When I came home, even though I was working nights and had minimal interactions with other doctors, I could see the love in the work of my colleagues and nurses. I may not believe that everything done for the patients at the U of M is in their ‘best’ interest, but I can say that the great majority of it is done out of a profound love for life, and desire to make it longer and better. And I had a great relationship with nearly all the nurses, because I understood that when they page in the middle of the night, they’re doing it out of concern and love for their patients, and usually out of a desire to take the best possible care of them.

 In my new job, my colleagues come to work every day to take care of an often challenging group of patients. Coming to work every day to try and make the lives of older people better - people who may seem to have little to live for, and who may not always appreciate, or even understand your efforts - is an act of love. My new mentors keep up to date with the (insufficient) literature about geriatric patients _and_ remember minutia about their patient’s lives out of love, not because they’re well paid (by doctors standards, they’re not) or highly respected. They love the patients and the job.
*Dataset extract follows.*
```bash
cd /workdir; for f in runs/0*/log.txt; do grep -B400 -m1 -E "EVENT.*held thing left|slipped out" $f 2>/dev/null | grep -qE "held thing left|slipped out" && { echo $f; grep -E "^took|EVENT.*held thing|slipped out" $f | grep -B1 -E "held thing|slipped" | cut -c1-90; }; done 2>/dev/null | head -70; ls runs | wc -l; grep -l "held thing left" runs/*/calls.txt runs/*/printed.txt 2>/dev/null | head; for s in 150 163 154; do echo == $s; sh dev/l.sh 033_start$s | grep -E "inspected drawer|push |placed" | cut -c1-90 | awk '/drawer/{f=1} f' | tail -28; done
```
And in my new / old city - Denver - coming home after 12 years away - I feel incredibly welcomed and loved. I’m still at home in my church, Montview Presbyterian, which has an incredibly loving, inclusive approach to Christianity. I’ve reconnected with a couple old friends, and can still feel their loving welcome even though none of us has been great at keeping track of each other in the interim. The people in my parent’s apartment building are almost always happy to see me and ask how my new job and life transition are going. The fact that these people know who I am even though I’ve never lived in Denver since my parents moved there is a reflection of my family’s tremendous love. I could go on.

 So, after 48 hours to reflect, a bacheolorette party celebrating love - romantic, sibling, and friendly- last night, a 45 minute drive with the Barenaked Ladies, and an excellent church service this morning, my thoughts on Friday’s mass shooting at an Aurora movie theater are becoming more clear. I don’t, like some conservative Christians, believe that god is punishing us for straying from our Judeo-Christian morals. I don’t believe that deity exists. But maybe we are punishing each other and ourselves for living in a place and time where we too often acknowledge and focus on the hate in our lives. We keep the love secret, private, and unacknowledged, though most of us probably feel it more often than not. So if you’re reading this blog, know that I love you and the role you play in my life. But more than that, know that I believe everyone who would be interested in reading these run on sentences lives a life that is motivated, powered, and protected by love.

Whether you recognize a religious source of your love for your fellow man, or are a secular humanist, I believe you all love far more frequently and deeply than you hate. In fact, I believe that none of you really hate, and even things you may say or do that express dislike of some aspect of our society (or personal lives) are motivated by love of some other principle or person. On this journey of life, I try to live my love - for myself, my family and friends, my fellow man/woman, and my planet and not hate or fear. Going forward, I will be trying to express this love more clearly - not just through my actions, but vocally, verbally. I am going to try to express my love to strangers - love I feel but may be reluctant to show - more openly and specifically. Maybe if Friday’s shooter had felt, heard, or seen more of the generalized love that I am sure was present and active in his life he wouldn’t have committed his horrific act. (And less of the non-specific hate/fear that permeates our media but not, I believe, our culture.) We may never know, but on the other hand, being more open and direct with our love can hardly hurt.

 I will also be lovingly making a donation to the pro-gun control lobby, because realistically, while a deep hatred of himself and those around him (and probably a significant mental health problem) likely motivated the shooter, what clearly made his actions so horrifically effective was the extremely deadly weapons he legally purchased. I’d like to live in a society where access to semi-automatic weapons WAS surprising.